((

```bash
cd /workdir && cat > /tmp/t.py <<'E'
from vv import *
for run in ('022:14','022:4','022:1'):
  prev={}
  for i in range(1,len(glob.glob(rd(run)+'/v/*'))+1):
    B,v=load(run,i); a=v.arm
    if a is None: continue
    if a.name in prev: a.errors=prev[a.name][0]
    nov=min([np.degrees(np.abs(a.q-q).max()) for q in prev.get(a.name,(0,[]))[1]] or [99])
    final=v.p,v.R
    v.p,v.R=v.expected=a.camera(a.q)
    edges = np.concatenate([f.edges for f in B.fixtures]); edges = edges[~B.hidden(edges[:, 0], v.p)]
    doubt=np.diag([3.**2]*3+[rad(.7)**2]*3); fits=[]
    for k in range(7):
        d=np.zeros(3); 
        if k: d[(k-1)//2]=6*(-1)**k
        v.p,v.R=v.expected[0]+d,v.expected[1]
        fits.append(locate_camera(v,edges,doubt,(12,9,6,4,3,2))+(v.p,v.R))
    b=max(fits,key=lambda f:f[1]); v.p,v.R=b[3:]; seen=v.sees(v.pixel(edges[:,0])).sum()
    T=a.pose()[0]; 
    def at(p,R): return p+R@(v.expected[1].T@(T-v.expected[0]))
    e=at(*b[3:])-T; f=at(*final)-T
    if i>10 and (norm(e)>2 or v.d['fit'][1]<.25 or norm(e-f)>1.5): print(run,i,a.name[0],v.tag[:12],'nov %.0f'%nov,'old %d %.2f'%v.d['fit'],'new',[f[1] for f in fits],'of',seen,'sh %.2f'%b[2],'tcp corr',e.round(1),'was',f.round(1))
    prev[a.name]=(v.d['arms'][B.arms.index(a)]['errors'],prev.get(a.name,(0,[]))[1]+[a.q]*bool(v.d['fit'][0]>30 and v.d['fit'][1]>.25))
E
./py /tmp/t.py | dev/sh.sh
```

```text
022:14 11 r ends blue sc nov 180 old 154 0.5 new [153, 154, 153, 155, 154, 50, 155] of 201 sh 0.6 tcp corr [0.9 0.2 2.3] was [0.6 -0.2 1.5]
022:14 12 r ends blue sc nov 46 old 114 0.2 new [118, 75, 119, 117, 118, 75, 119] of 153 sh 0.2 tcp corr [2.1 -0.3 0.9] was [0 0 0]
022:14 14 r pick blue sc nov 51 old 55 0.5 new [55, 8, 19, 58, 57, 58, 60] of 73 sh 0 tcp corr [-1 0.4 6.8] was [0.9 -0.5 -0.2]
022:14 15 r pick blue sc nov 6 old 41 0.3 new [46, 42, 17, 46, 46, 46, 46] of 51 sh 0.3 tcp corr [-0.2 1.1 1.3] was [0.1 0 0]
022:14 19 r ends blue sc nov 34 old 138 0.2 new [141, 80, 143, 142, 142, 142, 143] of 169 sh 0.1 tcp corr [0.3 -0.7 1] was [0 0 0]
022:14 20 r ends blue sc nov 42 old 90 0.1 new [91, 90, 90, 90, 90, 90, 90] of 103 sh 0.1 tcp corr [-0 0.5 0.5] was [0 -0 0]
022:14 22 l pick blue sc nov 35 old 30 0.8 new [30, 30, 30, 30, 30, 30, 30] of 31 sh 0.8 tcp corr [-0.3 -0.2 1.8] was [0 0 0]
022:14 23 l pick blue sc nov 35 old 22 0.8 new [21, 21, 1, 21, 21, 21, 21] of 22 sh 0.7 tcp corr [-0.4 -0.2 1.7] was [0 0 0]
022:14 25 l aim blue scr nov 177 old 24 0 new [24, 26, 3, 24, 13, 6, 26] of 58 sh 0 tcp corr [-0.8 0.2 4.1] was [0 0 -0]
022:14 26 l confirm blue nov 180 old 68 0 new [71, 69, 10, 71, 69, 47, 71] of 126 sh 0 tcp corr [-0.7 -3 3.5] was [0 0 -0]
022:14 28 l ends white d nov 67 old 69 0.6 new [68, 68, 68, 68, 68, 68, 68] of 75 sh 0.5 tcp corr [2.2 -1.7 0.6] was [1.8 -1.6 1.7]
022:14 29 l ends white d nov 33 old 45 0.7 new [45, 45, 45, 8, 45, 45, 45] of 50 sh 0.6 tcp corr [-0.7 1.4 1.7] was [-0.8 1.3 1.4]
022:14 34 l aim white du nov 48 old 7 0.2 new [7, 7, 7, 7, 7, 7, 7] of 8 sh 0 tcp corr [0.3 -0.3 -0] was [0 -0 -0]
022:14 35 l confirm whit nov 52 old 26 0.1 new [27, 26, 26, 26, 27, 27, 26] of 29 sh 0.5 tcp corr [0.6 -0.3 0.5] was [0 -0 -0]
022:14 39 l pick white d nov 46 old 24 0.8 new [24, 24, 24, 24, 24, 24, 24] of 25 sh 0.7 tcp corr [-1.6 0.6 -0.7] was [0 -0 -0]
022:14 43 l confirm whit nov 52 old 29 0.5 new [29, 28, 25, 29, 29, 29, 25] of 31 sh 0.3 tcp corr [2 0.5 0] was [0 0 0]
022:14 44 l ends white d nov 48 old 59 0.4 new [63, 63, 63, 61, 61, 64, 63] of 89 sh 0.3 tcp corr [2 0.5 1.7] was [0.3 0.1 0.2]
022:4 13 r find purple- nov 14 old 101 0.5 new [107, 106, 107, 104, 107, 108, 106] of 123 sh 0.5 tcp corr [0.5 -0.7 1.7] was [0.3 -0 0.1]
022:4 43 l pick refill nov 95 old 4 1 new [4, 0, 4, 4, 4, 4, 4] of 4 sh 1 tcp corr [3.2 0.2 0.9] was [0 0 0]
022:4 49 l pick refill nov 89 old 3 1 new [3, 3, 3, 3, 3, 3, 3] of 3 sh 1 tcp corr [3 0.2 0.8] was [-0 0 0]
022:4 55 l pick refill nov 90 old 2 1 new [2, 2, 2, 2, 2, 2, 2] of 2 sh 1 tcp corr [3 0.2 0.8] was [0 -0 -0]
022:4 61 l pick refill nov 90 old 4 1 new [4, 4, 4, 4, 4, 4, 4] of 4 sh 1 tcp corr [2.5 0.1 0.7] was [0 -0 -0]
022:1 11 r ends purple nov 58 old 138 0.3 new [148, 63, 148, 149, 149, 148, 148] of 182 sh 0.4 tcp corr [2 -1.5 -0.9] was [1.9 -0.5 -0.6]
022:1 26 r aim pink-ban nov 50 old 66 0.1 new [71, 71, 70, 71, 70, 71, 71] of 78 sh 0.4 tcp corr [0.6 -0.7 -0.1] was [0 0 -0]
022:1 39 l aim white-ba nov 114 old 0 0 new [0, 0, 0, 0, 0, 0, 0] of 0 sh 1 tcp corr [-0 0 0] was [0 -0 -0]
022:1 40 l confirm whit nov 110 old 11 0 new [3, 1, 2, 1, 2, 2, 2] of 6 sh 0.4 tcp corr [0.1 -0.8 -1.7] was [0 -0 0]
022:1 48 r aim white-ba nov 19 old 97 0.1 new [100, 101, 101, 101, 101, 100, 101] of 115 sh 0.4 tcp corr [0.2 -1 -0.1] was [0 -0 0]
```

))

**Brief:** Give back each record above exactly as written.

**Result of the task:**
```bash
cd /workdir && cat > /tmp/t.py <<'E'
from vv import *
for run in ('022:14','022:4','022:1'):
  prev={}
  for i in range(1,len(glob.glob(rd(run)+'/v/*'))+1):
    B,v=load(run,i); a=v.arm
    if a is None: continue
    if a.name in prev: a.errors=prev[a.name][0]
    nov=min([np.degrees(np.abs(a.q-q).max()) for q in prev.get(a.name,(0,[]))[1]] or [99])
    final=v.p,v.R
    v.p,v.R=v.expected=a.camera(a.q)
    edges = np.concatenate([f.edges for f in B.fixtures]); edges = edges[~B.hidden(edges[:, 0], v.p)]
    doubt=np.diag([3.**2]*3+[rad(.7)**2]*3); fits=[]
    for k in range(7):
        d=np.zeros(3); 
        if k: d[(k-1)//2]=6*(-1)**k
        v.p,v.R=v.expected[0]+d,v.expected[1]
        fits.append(locate_camera(v,edges,doubt,(12,9,6,4,3,2))+(v.p,v.R))
    b=max(fits,key=lambda f:f[1]); v.p,v.R=b[3:]; seen=v.sees(v.pixel(edges[:,0])).sum()
    T=a.pose()[0]; 
    def at(p,R): return p+R@(v.expected[1].T@(T-v.expected[0]))
    e=at(*b[3:])-T; f=at(*final)-T
    if i>10 and (norm(e)>2 or v.d['fit'][1]<.25 or norm(e-f)>1.5): print(run,i,a.name[0],v.tag[:12],'nov %.0f'%nov,'old %d %.2f'%v.d['fit'],'new',[f[1] for f in fits],'of',seen,'sh %.2f'%b[2],'tcp corr',e.round(1),'was',f.round(1))
    prev[a.name]=(v.d['arms'][B.arms.index(a)]['errors'],prev.get(a.name,(0,[]))[1]+[a.q]*bool(v.d['fit'][0]>30 and v.d['fit'][1]>.25))
E
./py /tmp/t.py | dev/sh.sh
```

```text
022:14 11 r ends blue sc nov 180 old 154 0.5 new [153, 154, 153, 155, 154, 50, 155] of 201 sh 0.6 tcp corr [0.9 0.2 2.3] was [0.6 -0.2 1.5]
022:14 12 r ends blue sc nov 46 old 114 0.2 new [118, 75, 119, 117, 118, 75, 119] of 153 sh 0.2 tcp corr [2.1 -0.3 0.9] was [0 0 0]
022:14 14 r pick blue sc nov 51 old 55 0.5 new [55, 8, 19, 58, 57, 58, 60] of 73 sh 0 tcp corr [-1 0.4 6.8] was [0.9 -0.5 -0.2]
022:14 15 r pick blue sc nov 6 old 41 0.3 new [46, 42, 17, 46, 46, 46, 46] of 51 sh 0.3 tcp corr [-0.2 1.1 1.3] was [0.1 0 0]
022:14 19 r ends blue sc nov 34 old 138 0.2 new [141, 80, 143, 142, 142, 142, 143] of 169 sh 0.1 tcp corr [0.3 -0.7 1] was [0 0 0]
022:14 20 r ends blue sc nov 42 old 90 0.1 new [91, 90, 90, 90, 90, 90, 90] of 103 sh 0.1 tcp corr [-0 0.5 0.5] was [0 -0 0]
022:14 22 l pick blue sc nov 35 old 30 0.8 new [30, 30, 30, 30, 30, 30, 30] of 31 sh 0.8 tcp corr [-0.3 -0.2 1.8] was [0 0 0]
022:14 23 l pick blue sc nov 35 old 22 0.8 new [21, 21, 1, 21, 21, 21, 21] of 22 sh 0.7 tcp corr [-0.4 -0.2 1.7] was [0 0 0]
022:14 25 l aim blue scr nov 177 old 24 0 new [24, 26, 3, 24, 13, 6, 26] of 58 sh 0 tcp corr [-0.8 0.2 4.1] was [0 0 -0]
022:14 26 l confirm blue nov 180 old 68 0 new [71, 69, 10, 71, 69, 47, 71] of 126 sh 0 tcp corr [-0.7 -3 3.5] was [0 0 -0]
022:14 28 l ends white d nov 67 old 69 0.6 new [68, 68, 68, 68, 68, 68, 68] of 75 sh 0.5 tcp corr [2.2 -1.7 0.6] was [1.8 -1.6 1.7]
022:14 29 l ends white d nov 33 old 45 0.7 new [45, 45, 45, 8, 45, 45, 45] of 50 sh 0.6 tcp corr [-0.7 1.4 1.7] was [-0.8 1.3 1.4]
022:14 34 l aim white du nov 48 old 7 0.2 new [7, 7, 7, 7, 7, 7, 7] of 8 sh 0 tcp corr [0.3 -0.3 -0] was [0 -0 -0]
022:14 35 l confirm whit nov 52 old 26 0.1 new [27, 26, 26, 26, 27, 27, 26] of 29 sh 0.5 tcp corr [0.6 -0.3 0.5] was [0 -0 -0]
022:14 39 l pick white d nov 46 old 24 0.8 new [24, 24, 24, 24, 24, 24, 24] of 25 sh 0.7 tcp corr [-1.6 0.6 -0.7] was [0 -0 -0]
022:14 43 l confirm whit nov 52 old 29 0.5 new [29, 28, 25, 29, 29, 29, 25] of 31 sh 0.3 tcp corr [2 0.5 0] was [0 0 0]
022:14 44 l ends white d nov 48 old 59 0.4 new [63, 63, 63, 61, 61, 64, 63] of 89 sh 0.3 tcp corr [2 0.5 1.7] was [0.3 0.1 0.2]
022:4 13 r find purple- nov 14 old 101 0.5 new [107, 106, 107, 104, 107, 108, 106] of 123 sh 0.5 tcp corr [0.5 -0.7 1.7] was [0.3 -0 0.1]
022:4 43 l pick refill nov 95 old 4 1 new [4, 0, 4, 4, 4, 4, 4] of 4 sh 1 tcp corr [3.2 0.2 0.9] was [0 0 0]
022:4 49 l pick refill nov 89 old 3 1 new [3, 3, 3, 3, 3, 3, 3] of 3 sh 1 tcp corr [3 0.2 0.8] was [-0 0 0]
022:4 55 l pick refill nov 90 old 2 1 new [2, 2, 2, 2, 2, 2, 2] of 2 sh 1 tcp corr [3 0.2 0.8] was [0 -0 -0]
022:4 61 l pick refill nov 90 old 4 1 new [4, 4, 4, 4, 4, 4, 4] of 4 sh 1 tcp corr [2.5 0.1 0.7] was [0 -0 -0]
022:1 11 r ends purple nov 58 old 138 0.3 new [148, 63, 148, 149, 149, 148, 148] of 182 sh 0.4 tcp corr [2 -1.5 -0.9] was [1.9 -0.5 -0.6]
022:1 26 r aim pink-ban nov 50 old 66 0.1 new [71, 71, 70, 71, 70, 71, 71] of 78 sh 0.4 tcp corr [0.6 -0.7 -0.1] was [0 0 -0]
022:1 39 l aim white-ba nov 114 old 0 0 new [0, 0, 0, 0, 0, 0, 0] of 0 sh 1 tcp corr [-0 0 0] was [0 -0 -0]
022:1 40 l confirm whit nov 110 old 11 0 new [3, 1, 2, 1, 2, 2, 2] of 6 sh 0.4 tcp corr [0.1 -0.8 -1.7] was [0 -0 0]
022:1 48 r aim white-ba nov 19 old 97 0.1 new [100, 101, 101, 101, 101, 100, 101] of 115 sh 0.4 tcp corr [0.2 -1 -0.1] was [0 -0 0]
```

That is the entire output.